Renee Good se ha convertido en la bandera de la América anti-Trump, aquella que acusa al presidente de ejercer un estado policial contra la inmigración ilegal. Pero también en Renee Good hay algo que está al revés. La América anti-Trump ha elegido como mártir a una mujer blanca y cien por cien yankee para criticar el racismo policial. Un poco raro. A simple vista lo que demuestra el asesinato de Renee Good es que la violencia no entiende de etiquetas. Si me permiten la vulgaridad: cuando la víctima era un negro el concepto quedaba más claro. A pesar de esta lógica se puede alegar que el crimen es racista porque han disparado contra una mujer que defendía los derechos de los inmigrantes. Entonces Renee Good no ha muerto por su raza sino por sus ideas. Una conclusión que nos lleva de nuevo a la casilla de salida. Es decir: al violento le basta poco. Cualquier motivo sirve para desatar el caos: una opinión, una mirada, incluso una discusión sobre la tortilla de patatas con o sin cebolla.

Renee Good es una mártir multiusos, que tanto demuestra el carácter universal de la violencia como lo contrario. La cuestión es que Renee Good está muerta y no debería ser así. Y su ejecutor está libre y tampoco debería ser así.
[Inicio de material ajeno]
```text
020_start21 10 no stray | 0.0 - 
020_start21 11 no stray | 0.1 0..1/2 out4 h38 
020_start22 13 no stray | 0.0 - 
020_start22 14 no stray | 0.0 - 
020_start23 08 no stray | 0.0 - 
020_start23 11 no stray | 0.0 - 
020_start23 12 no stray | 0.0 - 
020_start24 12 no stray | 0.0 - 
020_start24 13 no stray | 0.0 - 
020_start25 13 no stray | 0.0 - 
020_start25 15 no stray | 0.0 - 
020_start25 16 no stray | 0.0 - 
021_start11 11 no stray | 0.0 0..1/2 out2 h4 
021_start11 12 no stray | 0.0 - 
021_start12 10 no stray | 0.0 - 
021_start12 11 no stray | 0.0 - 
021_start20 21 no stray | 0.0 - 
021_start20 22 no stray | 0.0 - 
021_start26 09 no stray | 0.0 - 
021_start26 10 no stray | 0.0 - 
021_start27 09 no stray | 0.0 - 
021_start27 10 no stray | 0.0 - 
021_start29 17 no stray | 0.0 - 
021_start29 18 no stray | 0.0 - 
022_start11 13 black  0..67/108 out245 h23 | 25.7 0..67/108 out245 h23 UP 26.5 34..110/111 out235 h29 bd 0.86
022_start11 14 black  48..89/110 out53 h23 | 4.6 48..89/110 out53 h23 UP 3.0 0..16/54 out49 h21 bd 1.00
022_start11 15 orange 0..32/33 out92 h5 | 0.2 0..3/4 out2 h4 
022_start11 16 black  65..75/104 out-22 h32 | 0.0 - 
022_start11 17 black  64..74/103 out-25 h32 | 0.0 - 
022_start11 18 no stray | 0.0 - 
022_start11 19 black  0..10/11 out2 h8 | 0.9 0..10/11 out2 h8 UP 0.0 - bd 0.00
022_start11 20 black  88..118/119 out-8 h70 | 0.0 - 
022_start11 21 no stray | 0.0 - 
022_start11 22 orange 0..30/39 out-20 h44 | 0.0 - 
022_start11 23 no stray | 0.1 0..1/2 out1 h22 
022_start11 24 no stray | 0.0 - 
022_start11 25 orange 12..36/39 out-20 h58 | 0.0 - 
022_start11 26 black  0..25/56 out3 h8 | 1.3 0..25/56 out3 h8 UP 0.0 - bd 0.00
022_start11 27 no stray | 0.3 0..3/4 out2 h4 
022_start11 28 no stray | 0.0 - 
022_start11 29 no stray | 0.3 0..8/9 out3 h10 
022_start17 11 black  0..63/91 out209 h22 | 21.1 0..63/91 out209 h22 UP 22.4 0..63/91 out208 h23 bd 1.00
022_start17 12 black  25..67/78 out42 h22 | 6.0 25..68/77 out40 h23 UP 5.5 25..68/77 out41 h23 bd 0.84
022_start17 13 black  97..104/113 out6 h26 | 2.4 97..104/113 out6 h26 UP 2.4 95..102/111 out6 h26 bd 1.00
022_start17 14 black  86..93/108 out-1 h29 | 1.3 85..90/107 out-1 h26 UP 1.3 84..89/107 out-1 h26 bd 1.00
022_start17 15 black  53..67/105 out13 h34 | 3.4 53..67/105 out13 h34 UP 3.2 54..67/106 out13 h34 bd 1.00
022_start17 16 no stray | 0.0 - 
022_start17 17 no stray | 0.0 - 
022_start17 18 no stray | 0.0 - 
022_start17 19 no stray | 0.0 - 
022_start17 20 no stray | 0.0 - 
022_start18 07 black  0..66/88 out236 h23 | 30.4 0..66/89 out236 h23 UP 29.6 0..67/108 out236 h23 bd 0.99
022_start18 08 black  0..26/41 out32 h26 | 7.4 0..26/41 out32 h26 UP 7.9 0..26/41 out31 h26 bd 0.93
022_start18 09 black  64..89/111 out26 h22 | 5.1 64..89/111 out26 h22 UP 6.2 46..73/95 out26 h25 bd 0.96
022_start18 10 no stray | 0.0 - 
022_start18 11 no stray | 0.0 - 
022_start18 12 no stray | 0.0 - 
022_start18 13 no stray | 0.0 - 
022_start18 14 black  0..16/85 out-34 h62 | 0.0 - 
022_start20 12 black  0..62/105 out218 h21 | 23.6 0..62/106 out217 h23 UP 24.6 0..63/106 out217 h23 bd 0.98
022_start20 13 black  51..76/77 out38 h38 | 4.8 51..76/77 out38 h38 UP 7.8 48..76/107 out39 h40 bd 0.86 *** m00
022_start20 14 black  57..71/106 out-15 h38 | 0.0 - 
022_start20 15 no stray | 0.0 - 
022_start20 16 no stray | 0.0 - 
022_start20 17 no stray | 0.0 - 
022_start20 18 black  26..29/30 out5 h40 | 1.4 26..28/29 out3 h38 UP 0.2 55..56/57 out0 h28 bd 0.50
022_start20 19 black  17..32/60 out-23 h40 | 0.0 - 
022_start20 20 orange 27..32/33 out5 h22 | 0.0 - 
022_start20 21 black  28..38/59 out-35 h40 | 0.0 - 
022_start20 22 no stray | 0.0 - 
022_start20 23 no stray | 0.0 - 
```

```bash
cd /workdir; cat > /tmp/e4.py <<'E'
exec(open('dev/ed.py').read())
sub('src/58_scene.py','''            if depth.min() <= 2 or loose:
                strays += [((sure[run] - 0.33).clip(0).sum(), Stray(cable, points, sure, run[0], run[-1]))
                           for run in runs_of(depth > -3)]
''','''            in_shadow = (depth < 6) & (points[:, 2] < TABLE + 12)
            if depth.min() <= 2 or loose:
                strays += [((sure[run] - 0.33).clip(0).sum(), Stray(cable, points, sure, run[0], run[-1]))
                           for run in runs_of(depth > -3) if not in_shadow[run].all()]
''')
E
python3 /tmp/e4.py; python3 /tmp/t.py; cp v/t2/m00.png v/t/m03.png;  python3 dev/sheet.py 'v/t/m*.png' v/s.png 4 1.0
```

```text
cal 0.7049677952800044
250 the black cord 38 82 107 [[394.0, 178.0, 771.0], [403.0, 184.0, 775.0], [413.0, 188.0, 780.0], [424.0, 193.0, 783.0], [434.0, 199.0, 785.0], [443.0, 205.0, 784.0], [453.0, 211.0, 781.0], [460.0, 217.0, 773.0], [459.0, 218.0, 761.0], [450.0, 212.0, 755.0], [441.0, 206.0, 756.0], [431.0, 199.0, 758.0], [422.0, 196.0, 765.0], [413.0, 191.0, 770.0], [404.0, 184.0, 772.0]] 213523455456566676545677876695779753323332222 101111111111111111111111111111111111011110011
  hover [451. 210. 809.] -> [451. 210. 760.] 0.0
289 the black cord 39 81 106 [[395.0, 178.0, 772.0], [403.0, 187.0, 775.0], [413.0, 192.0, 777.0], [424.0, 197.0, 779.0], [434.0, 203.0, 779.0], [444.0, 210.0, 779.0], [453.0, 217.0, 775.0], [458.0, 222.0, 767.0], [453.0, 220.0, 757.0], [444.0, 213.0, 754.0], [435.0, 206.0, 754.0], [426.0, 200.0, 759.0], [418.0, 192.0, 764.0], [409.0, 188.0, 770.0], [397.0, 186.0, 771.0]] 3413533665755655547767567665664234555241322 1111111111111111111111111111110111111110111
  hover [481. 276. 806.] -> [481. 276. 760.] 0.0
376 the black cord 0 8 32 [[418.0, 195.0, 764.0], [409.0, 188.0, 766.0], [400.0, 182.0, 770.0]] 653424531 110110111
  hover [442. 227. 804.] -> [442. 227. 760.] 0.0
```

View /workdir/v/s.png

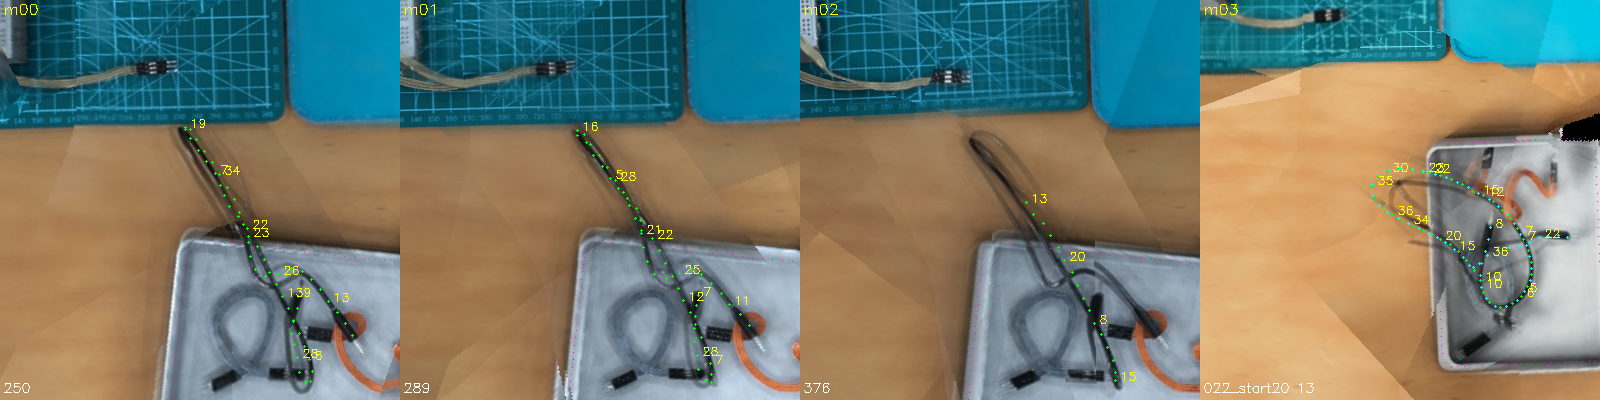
La muerte de Good ha sido consagrada en el altar de la nueva política, allí donde se deciden las cosas importantes: la gala de los Globos de Oro. Un lugar que pone a disposición de los invitados un micrófono para decir lo que les venga en gana. Eso me recuerda a esa situación embarazosa tan temida por los medios de comunicación: cuando el invitado aprovechaba su momento de gloria para saludar a la familia.